- Morgan Stanley protocolou a Emenda nº 4 ao registro S-1 do Morgan Stanley Bitcoin Trust na SEC em 1º de abril de 2026
- O ETF MSBT terá taxa anualizada de 0,14%, abaixo dos 0,25% cobrados pelo iShares Bitcoin Trust (IBIT) da BlackRock
- O analista de ETFs da Bloomberg James Seyffart avalia que o produto pode ser lançado na próxima semana
A Morgan Stanley protocolou nesta terça-feira (1) a Emenda nº 4 ao formulário S-1 de registro junto à Securities and Exchange Commission (SEC) para o Morgan Stanley Bitcoin Trust. O documento detalha os planos de listar o fundo de índice negociado em bolsa na NYSE Arca sob o ticker MSBT. A atualização reforça que o produto entra na reta final do processo de aprovação regulatória nos Estados Unidos.

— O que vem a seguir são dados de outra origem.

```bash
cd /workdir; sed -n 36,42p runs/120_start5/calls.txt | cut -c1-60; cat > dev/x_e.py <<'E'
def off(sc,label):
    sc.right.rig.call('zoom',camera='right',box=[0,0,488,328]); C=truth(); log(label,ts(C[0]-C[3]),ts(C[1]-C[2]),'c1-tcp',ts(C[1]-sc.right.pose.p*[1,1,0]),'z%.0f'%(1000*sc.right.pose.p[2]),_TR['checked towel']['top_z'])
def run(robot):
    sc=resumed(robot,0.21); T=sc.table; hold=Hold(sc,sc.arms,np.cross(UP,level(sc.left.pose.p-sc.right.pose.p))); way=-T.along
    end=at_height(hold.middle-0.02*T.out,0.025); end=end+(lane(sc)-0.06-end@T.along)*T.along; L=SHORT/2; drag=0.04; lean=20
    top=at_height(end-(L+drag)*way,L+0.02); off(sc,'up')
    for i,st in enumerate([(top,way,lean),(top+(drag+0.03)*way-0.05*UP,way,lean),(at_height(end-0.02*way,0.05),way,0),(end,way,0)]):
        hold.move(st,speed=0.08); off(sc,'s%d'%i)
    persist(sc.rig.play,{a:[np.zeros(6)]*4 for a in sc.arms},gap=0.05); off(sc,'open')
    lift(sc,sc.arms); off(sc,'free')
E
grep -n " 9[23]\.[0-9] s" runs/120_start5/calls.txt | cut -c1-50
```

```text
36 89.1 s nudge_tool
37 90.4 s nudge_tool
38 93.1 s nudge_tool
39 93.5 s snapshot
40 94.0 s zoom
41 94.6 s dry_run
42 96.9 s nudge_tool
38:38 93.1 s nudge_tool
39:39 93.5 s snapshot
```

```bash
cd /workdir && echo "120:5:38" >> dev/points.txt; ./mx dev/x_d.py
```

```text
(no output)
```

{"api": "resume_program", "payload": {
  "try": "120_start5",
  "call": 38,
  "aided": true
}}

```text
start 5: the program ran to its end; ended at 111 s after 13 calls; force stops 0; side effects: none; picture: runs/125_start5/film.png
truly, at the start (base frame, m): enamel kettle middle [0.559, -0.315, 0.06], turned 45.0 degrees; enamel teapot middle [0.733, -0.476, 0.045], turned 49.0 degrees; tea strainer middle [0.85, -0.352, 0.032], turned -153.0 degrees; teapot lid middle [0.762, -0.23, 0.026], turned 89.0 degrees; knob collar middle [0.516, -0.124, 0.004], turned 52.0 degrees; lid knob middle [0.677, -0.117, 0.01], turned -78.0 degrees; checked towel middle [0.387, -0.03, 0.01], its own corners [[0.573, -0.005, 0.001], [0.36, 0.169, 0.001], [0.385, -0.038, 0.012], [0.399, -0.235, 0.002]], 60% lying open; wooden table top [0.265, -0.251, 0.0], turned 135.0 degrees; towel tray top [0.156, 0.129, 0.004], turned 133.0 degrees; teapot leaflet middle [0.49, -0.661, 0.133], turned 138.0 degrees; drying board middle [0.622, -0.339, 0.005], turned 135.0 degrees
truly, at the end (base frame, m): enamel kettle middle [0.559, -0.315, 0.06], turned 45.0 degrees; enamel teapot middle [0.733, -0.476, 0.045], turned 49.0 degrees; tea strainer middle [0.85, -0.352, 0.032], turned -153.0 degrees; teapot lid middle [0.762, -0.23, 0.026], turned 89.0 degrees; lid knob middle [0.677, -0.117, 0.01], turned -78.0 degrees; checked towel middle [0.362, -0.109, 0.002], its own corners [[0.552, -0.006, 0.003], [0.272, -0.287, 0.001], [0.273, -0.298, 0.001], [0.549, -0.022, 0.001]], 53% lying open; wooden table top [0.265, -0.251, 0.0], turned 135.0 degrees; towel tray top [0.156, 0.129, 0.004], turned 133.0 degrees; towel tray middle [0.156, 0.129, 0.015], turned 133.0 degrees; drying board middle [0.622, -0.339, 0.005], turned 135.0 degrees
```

O analista de ETFs da Bloomberg James Seyffart avaliou o protocolo como sinal claro de que o lançamento está próximo. Para ele, as modificações são ajustes pontuais baseados em feedbacks e comentários da SEC. Seyffart apontou que a emenda deve ser a última antes da publicação do prospecto definitivo.
A emenda traz revisões na estrutura operacional, nos acordos de custódia e na mecânica de criação e resgate de cotas. O documento também atualiza a metodologia de precificação atrelada ao CoinDesk Bitcoin Benchmark e inclui novas divulgações sobre riscos, taxas e prestadores de serviço. As mudanças refletem o ciclo padrão de revisão regulatória antes da aprovação final de um ETF de Bitcoin nos EUA.
Morgan Stanley Bitcoin Trust opera como veículo passivo, sem alavancagem
O Morgan Stanley Bitcoin Trust se apresenta como um veículo passivo de rastreamento do preço do Bitcoin, sem estratégias ativas de negociação. O prospecto deixa claro que o fundo não vende BTC especulativamente em momentos de alta nem acumula posições em quedas na expectativa de valorização futura. A estrutura segue o modelo adotado pelos ETFs de Bitcoin aprovados nos Estados Unidos desde janeiro de 2024.
“O trust não utilizará alavancagem, derivativos ou qualquer arranjo similar para atingir seu objetivo de investimento”, aponta o documento protocolado na SEC. O índice CoinDesk Bitcoin Benchmark serve como base para todos os cálculos do valor patrimonial líquido do fundo. O banco atua como delegated sponsor por meio da Morgan Stanley Investment Management.
Taxa de 0,14% posiciona MSBT abaixo do IBIT da BlackRock na guerra de custos
A taxa de administração anualizada do MSBT será de 0,14%, acumulada diariamente sobre o valor patrimonial líquido do fundo. O percentual fica abaixo dos 0,25% cobrados pelo iShares Bitcoin Trust (IBIT) da BlackRock, o maior ETF de Bitcoin do mundo em volume de ativos. A competição de taxas entre os principais emissores já era esperada desde que o banco sinalizou a entrada no segmento.
A disputa por custos menores entre os emissores de ETFs de Bitcoin nos EUA se intensificou desde a aprovação dos primeiros produtos no início de 2024. Emissores como Fidelity, Invesco e Franklin Templeton também reduziram suas cobranças para atrair capital institucional. A entrada da Morgan Stanley com taxa ainda menor amplia a pressão sobre os concorrentes, segundo analistas do setor.
O banco já oferece acesso a ETFs de Bitcoin de terceiros para clientes de wealth management desde meados de 2024. Com o MSBT, a instituição passa a competir diretamente no segmento com produto próprio listado na NYSE Arca. A aprovação final da SEC representa o último passo antes de o fundo começar a operar para investidores institucionais e de varejo nos Estados Unidos.